Art World
A World-Famous Curator Is Working 18-Hour Days to Put One of Italy’s Top Museums Online So Italians Can Visit From Quarantine
Carolyn Christov-Bakargiev says it's the museum's “public duty" to make its art accessible.
Carolyn Christov-Bakargiev says it's the museum's “public duty" to make its art accessible.
Javier Pes & Naomi Rea ShareShare This Article
The Castello di Rivoli near Turin, like every other museum in Italy, has been forced to close amid the coronavirus epidemic.
But its director, Carolyn Christov-Bakargiev, is working 18-hour days to fast-froward the museum’s digital initiatives to make its exhibitions and collections accessible online.
Taking a break, Christov-Bakargiev tells Artnet News that it’s the museum’s “public duty,” as 60 million Italians have been placed under lockdown.
To make it all possible, Christov-Bakargiev and her team have been scrambling to record and edit new virtual tours of the Modern and contemporary art museum, which had just opened three special exhibitions before the forced lockdown was put in place. They are posting them online in a new virtual venue called “Digital Cosmos.”
The curator started by focusing on still lifes in the collection by artists including Giorgio Morandi.
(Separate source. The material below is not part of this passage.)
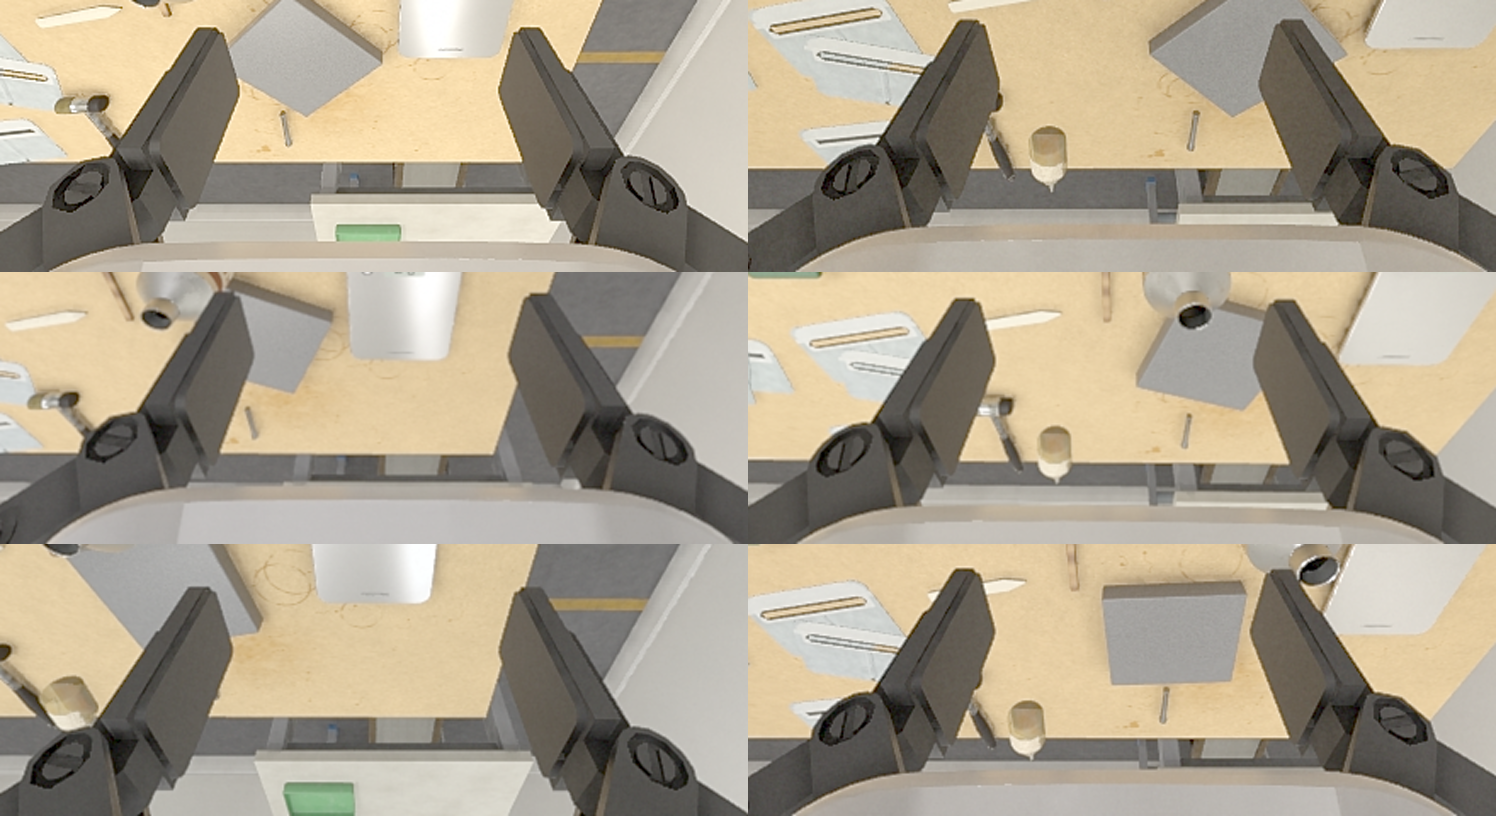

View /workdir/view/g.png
A spokesperson said the decision was made because the genre has often served as a way for artists to ruminate on nature and mortality.
Among the first works in the Castello di Rivoli collection to be featured in the new series is Maurizio Cattelan’s embalmed horse, Novecento (1900) (1997), which hangs from the ceiling in a sling. Works by artists including Michael Rakowitz, Giuseppe Penone, Ed Atkins, James Richards, and Renato Leotta will also be included in the initiative.
The museum is also creating online tours aimed at children and their parents who are stuck at home now that all schools are closed.
“It is important for people’s state of mind,” Christov-Bakargiev tells Artnet News. She also hopes art will be a welcome alternative to the continual, and stressful, stream of public health warnings.
Two weeks ago, the Castello di Rivoli, along with other museums in Milan and Venice, were instructed to close. Last week, after they were briefly allowed to reopen, they were shut down again on Saturday. On Monday, the 14 quarantined “red zones” in Northern Italy were extended across the whole of the country. Large-scale gatherings, including sporting events, have been forbidden.
That means that the Palazzo Strozzi’s sprawling Tomás Saraceno exhibition is now closed.
“It is very sad to shut the doors,” says the museum’s director, Arturo Galansino. “[Saraceno’s] show speaks about how we are part of a net of connections, and how all our individual and collective actions count.”
With most of his staff working at home, he hopes to announce a series of digital initiatives in the coming days.
Meanwhile, the Uffizi is launching a social media campaign to keep people in touch with art. The museum’s Instagram and Twitter pages will be updated daily with photos, videos, and stories focused on the masterpieces in its collection. The gallery has also started a new dedicated Facebook page, and will be updating its YouTube account.
“Even though museums have had to close their doors, art doesn’t stop,” the director of the Uffizi Galleries, Eike Schmidt, said in a statement.
The campaign has been named the #UffiziDecameron in a nod to Giovanni Boccaccio’s 14th-century novel, The Decameron, in which 10 young people take refuge in the hills above Florence to escape the plague, telling stories to combat boredom.
“The Uffizi will be with you, in your homes, to overcome all together the current difficult moment,” the museum said in a statement. “Let us avoid any contagion, except that of beauty.”
The museum will also be hosting a series of virtual mini-tours in which museum assistants will share some of their favorite parts of the galleries on video.
Finally, the galleries are producing content to mark the 500th anniversary of the death of Raphael. The initiative will go some way in offsetting the closure of a major Raphael exhibition in Rome, to which the Uffizi lent around 50 works. (But you can also see that show online.)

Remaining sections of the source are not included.